Amazon’s adaptation of Good Omens exhausted all of the material in the novel by Terry Pratchett and Neil Gaiman in season 1, but Gaiman and co-showrunner and director Douglas Mackinnon have managed to make the first five of season 2’s six episodes feel like a natural sequel to the apocalyptic comedy. That continuity cuts both ways though as Good Omens’ greatest strength — the relationship between the angel Aziraphale (Michael Sheen) and the demon Crowley (David Tennant) — continues to shine, while the quality still notably dips whenever the duo isn’t on screen.

After averting armageddon in season 1, the prissy Aziraphale and the bad-boy-even-by-demonic-standards Crowley have settled back into enjoying life on Earth. But when the supreme archangel Gabriel (Jon Hamm) shows up at Aziraphale’s bookshop with no memories, he sets off a new farcical conflict between Heaven and Hell that Aziraphale and Crowley have to navigate with their signature mix of amusing bickering and lighthearted scheming.

Gabriel was by far the best of the supporting characters in season 1, and Hamm does a great job with an expanded role. He’s earnest and vulnerable as he tries to earn Aziraphale’s protection, while flashbacks showing him unquestioningly enacting Heaven’s questionable wishes demonstrate the danger that lurks beneath his joviality. 

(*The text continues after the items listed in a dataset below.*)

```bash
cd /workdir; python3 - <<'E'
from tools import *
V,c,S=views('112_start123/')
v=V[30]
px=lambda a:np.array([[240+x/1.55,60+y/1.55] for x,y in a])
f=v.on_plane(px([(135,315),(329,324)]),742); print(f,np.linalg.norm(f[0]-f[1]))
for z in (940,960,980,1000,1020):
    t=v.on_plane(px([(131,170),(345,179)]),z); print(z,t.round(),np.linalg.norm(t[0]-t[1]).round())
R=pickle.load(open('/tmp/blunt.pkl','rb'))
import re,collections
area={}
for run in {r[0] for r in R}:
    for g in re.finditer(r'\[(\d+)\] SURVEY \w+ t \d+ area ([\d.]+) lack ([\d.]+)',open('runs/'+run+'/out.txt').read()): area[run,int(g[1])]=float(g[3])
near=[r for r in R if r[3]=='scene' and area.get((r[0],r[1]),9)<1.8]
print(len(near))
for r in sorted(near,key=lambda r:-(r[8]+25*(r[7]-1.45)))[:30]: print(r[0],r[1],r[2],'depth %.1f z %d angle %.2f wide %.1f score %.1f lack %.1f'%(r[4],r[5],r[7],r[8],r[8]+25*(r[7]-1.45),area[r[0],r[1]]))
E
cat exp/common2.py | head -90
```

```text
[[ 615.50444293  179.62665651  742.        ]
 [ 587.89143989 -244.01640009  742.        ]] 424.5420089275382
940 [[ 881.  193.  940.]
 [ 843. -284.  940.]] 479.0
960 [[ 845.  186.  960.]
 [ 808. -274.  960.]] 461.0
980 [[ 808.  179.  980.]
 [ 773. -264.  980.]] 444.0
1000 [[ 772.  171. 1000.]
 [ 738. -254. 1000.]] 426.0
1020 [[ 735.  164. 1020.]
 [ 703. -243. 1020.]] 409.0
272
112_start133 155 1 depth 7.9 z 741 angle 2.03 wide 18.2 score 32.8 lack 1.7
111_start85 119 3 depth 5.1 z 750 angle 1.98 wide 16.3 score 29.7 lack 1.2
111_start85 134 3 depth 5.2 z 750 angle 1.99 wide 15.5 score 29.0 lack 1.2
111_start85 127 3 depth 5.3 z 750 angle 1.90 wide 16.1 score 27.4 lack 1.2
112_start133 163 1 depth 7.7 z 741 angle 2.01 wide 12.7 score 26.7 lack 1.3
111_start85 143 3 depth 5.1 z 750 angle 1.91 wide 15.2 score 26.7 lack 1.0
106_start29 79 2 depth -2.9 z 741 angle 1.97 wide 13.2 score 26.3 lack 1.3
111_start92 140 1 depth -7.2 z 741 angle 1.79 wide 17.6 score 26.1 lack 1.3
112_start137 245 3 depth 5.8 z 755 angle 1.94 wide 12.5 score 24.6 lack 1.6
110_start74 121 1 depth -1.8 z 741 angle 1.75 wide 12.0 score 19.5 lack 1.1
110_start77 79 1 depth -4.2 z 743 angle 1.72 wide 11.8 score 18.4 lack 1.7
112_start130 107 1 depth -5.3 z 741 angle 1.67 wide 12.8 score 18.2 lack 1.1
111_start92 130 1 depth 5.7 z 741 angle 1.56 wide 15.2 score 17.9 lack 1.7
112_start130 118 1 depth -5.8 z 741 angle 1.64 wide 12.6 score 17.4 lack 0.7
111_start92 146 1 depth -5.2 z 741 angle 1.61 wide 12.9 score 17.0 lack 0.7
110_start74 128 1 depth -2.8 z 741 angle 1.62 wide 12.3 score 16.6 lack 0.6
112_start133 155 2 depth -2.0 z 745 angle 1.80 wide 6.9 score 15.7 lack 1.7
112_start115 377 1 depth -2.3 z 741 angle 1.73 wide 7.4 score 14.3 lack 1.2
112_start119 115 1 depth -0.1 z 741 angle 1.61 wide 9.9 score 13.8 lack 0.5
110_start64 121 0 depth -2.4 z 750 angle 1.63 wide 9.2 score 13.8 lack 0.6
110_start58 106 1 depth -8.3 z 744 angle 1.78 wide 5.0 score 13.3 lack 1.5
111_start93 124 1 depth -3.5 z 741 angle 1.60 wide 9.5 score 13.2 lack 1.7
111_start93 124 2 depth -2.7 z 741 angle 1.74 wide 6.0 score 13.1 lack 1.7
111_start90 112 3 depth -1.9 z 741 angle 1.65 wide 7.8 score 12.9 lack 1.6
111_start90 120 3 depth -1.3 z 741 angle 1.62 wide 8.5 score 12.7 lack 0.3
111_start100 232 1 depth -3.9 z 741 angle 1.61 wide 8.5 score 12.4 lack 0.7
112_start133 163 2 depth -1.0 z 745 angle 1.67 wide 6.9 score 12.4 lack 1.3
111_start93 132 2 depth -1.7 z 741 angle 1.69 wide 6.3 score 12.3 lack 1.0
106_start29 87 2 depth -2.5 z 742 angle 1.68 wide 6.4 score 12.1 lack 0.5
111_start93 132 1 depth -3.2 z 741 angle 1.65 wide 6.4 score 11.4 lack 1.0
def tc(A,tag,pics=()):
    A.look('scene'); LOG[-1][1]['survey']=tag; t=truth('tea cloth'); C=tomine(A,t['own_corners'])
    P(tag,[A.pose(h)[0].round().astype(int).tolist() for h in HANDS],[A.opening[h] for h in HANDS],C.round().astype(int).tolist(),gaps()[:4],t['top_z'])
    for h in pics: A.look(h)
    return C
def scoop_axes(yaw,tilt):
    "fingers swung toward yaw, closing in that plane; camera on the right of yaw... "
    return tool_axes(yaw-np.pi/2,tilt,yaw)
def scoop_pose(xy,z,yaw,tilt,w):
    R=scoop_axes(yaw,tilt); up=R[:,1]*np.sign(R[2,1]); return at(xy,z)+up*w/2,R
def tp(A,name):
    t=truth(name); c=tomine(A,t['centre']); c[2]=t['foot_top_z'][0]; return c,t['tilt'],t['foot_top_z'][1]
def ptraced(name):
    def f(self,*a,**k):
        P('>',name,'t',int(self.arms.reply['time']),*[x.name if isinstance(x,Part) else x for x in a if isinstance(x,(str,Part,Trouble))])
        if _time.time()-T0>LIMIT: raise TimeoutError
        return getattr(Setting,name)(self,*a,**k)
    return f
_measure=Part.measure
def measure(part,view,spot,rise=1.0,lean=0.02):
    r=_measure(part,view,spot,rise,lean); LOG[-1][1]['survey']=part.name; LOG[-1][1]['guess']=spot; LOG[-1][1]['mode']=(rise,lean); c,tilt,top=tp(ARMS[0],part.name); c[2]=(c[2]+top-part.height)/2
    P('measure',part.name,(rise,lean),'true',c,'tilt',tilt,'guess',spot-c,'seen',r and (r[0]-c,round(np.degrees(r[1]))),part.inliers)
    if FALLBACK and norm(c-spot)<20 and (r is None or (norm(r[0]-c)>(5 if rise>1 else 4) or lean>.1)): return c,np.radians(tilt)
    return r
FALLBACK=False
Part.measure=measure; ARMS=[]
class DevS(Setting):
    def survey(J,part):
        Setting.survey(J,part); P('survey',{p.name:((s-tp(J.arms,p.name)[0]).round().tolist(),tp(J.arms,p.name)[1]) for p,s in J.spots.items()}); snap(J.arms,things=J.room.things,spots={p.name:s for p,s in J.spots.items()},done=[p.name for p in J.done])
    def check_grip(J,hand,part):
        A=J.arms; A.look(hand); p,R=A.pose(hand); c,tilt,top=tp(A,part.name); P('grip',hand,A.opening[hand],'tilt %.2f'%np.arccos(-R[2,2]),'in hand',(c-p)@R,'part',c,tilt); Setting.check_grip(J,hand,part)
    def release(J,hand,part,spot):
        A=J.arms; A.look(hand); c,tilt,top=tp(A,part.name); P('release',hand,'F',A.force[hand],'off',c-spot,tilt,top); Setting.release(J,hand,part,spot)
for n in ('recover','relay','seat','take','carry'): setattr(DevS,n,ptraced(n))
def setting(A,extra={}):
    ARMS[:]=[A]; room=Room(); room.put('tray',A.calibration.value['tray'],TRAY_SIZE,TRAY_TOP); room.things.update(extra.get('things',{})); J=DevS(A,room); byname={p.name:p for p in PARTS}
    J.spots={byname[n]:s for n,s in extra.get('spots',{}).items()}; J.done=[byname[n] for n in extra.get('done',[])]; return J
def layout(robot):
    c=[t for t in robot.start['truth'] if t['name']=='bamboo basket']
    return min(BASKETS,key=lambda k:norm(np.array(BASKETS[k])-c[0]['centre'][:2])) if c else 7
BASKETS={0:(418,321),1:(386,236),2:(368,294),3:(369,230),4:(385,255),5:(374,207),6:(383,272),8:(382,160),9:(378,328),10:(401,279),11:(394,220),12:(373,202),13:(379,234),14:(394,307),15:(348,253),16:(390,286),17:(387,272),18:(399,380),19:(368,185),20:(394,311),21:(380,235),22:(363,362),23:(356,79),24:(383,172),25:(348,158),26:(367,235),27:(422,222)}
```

Gabriel is a much better vessel for plot than the rest of the returning angelic chorus, whose scenes in the stark white offices of Heaven are visually dull exposition dumps. The soul-sucking bureaucracy of Hell has at least improved this season, with Beelzebub taking on a new face (Shelley Conn) and clearly working her own agenda. The funniest scenes that don’t directly involve Crowley and Aziraphale come from the direct continuation of the Blitz plot from season 1, as a trio of dead Nazi spies are given the chance to postpone their eternal torture and return to Earth as zombies. A look at what would await them in Hell continues the show’s affection for Monty Python-style animation, while their antics back in London have the goofy charm of Shaun of the Dead

Several other actors from season 1 are back in new roles with weaker results. Miranda Richardson is doing solid work vamping it up as the ambitious demon Shax, but the role feels like a lesser version of Michelle Gomez’s take on Lilith in Netflix’s Chilling Adventures of Sabrina. And while Nina Sosanya and Maggie Service were hilarious last season as satanic nuns, they simultaneously have more screen time and less to do as shopkeepers who Aziraphale is trying to pair off. The matchmaking is meant to help Aziraphale work out his own feelings for Crowley, and the plot does have its high points, like when Aziraphale turns a business association meeting into a Jane Austen-style ball. But the characters – also named Maggie and Nina – don’t get enough development over the course of five episodes to make it clear if they’d be a good couple without mystical meddling. The handling of Nina’s current partner, only present in angry and paranoid text messages, feels especially clumsy.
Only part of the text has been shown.